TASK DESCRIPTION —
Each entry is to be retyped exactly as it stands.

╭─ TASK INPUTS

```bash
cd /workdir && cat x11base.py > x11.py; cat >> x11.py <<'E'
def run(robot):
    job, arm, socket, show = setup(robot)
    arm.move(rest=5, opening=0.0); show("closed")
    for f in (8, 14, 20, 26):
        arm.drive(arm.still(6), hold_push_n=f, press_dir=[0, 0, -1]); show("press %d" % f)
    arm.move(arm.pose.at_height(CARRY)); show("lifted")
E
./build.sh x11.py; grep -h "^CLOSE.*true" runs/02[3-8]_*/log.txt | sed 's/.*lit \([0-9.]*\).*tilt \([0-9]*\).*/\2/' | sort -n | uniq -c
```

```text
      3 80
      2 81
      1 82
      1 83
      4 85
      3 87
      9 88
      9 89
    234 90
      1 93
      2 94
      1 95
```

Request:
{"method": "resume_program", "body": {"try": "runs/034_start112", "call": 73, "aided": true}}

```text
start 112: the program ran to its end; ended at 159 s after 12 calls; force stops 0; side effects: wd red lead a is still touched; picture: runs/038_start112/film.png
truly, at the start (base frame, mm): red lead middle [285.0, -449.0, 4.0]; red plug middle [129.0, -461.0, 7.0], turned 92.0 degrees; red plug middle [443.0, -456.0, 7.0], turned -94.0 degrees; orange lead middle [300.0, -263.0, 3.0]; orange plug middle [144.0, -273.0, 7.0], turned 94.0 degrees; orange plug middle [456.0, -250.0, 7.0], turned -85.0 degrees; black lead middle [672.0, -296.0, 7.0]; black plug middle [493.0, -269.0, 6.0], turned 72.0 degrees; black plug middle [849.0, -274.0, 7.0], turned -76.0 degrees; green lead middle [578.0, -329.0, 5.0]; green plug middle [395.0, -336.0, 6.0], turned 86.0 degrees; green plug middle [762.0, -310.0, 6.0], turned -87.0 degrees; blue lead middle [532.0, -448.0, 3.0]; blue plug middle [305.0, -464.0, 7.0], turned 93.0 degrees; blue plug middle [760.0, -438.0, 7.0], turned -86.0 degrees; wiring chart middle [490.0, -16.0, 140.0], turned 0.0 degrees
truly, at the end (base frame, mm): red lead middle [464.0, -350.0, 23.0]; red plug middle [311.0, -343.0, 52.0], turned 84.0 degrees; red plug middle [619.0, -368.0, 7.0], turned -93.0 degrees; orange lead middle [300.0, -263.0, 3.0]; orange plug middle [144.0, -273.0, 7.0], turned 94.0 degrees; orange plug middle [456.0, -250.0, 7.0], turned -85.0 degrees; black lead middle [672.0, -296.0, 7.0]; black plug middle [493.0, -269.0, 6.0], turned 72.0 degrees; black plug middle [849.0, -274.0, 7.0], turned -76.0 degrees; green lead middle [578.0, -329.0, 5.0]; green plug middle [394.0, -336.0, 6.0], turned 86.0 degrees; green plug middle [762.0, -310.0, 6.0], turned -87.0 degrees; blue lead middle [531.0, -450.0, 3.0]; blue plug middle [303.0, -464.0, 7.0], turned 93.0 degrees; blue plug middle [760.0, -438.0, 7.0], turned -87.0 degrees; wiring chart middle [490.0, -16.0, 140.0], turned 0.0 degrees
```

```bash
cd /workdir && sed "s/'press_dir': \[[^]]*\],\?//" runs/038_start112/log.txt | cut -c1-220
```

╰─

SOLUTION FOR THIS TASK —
```bash
cd /workdir && cat x11base.py > x11.py; cat >> x11.py <<'E'
def run(robot):
    job, arm, socket, show = setup(robot)
    arm.move(rest=5, opening=0.0); show("closed")
    for f in (8, 14, 20, 26):
        arm.drive(arm.still(6), hold_push_n=f, press_dir=[0, 0, -1]); show("press %d" % f)
    arm.move(arm.pose.at_height(CARRY)); show("lifted")
E
./build.sh x11.py; grep -h "^CLOSE.*true" runs/02[3-8]_*/log.txt | sed 's/.*lit \([0-9.]*\).*tilt \([0-9]*\).*/\2/' | sort -n | uniq -c
```

```text
      3 80
      2 81
      1 82
      1 83
      4 85
      3 87
      9 88
      9 89
    234 90
      1 93
      2 94
      1 95
```

Request:
{"method": "resume_program", "body": {"try": "runs/034_start112", "call": 73, "aided": true}}

```text
start 112: the program ran to its end; ended at 159 s after 12 calls; force stops 0; side effects: wd red lead a is still touched; picture: runs/038_start112/film.png
truly, at the start (base frame, mm): red lead middle [285.0, -449.0, 4.0]; red plug middle [129.0, -461.0, 7.0], turned 92.0 degrees; red plug middle [443.0, -456.0, 7.0], turned -94.0 degrees; orange lead middle [300.0, -263.0, 3.0]; orange plug middle [144.0, -273.0, 7.0], turned 94.0 degrees; orange plug middle [456.0, -250.0, 7.0], turned -85.0 degrees; black lead middle [672.0, -296.0, 7.0]; black plug middle [493.0, -269.0, 6.0], turned 72.0 degrees; black plug middle [849.0, -274.0, 7.0], turned -76.0 degrees; green lead middle [578.0, -329.0, 5.0]; green plug middle [395.0, -336.0, 6.0], turned 86.0 degrees; green plug middle [762.0, -310.0, 6.0], turned -87.0 degrees; blue lead middle [532.0, -448.0, 3.0]; blue plug middle [305.0, -464.0, 7.0], turned 93.0 degrees; blue plug middle [760.0, -438.0, 7.0], turned -86.0 degrees; wiring chart middle [490.0, -16.0, 140.0], turned 0.0 degrees
truly, at the end (base frame, mm): red lead middle [464.0, -350.0, 23.0]; red plug middle [311.0, -343.0, 52.0], turned 84.0 degrees; red plug middle [619.0, -368.0, 7.0], turned -93.0 degrees; orange lead middle [300.0, -263.0, 3.0]; orange plug middle [144.0, -273.0, 7.0], turned 94.0 degrees; orange plug middle [456.0, -250.0, 7.0], turned -85.0 degrees; black lead middle [672.0, -296.0, 7.0]; black plug middle [493.0, -269.0, 6.0], turned 72.0 degrees; black plug middle [849.0, -274.0, 7.0], turned -76.0 degrees; green lead middle [578.0, -329.0, 5.0]; green plug middle [394.0, -336.0, 6.0], turned 86.0 degrees; green plug middle [762.0, -310.0, 6.0], turned -87.0 degrees; blue lead middle [531.0, -450.0, 3.0]; blue plug middle [303.0, -464.0, 7.0], turned 93.0 degrees; blue plug middle [760.0, -438.0, 7.0], turned -87.0 degrees; wiring chart middle [490.0, -16.0, 140.0], turned 0.0 degrees
```

```bash
cd /workdir && sed "s/'press_dir': \[[^]]*\],\?//" runs/038_start112/log.txt | cut -c1-220
```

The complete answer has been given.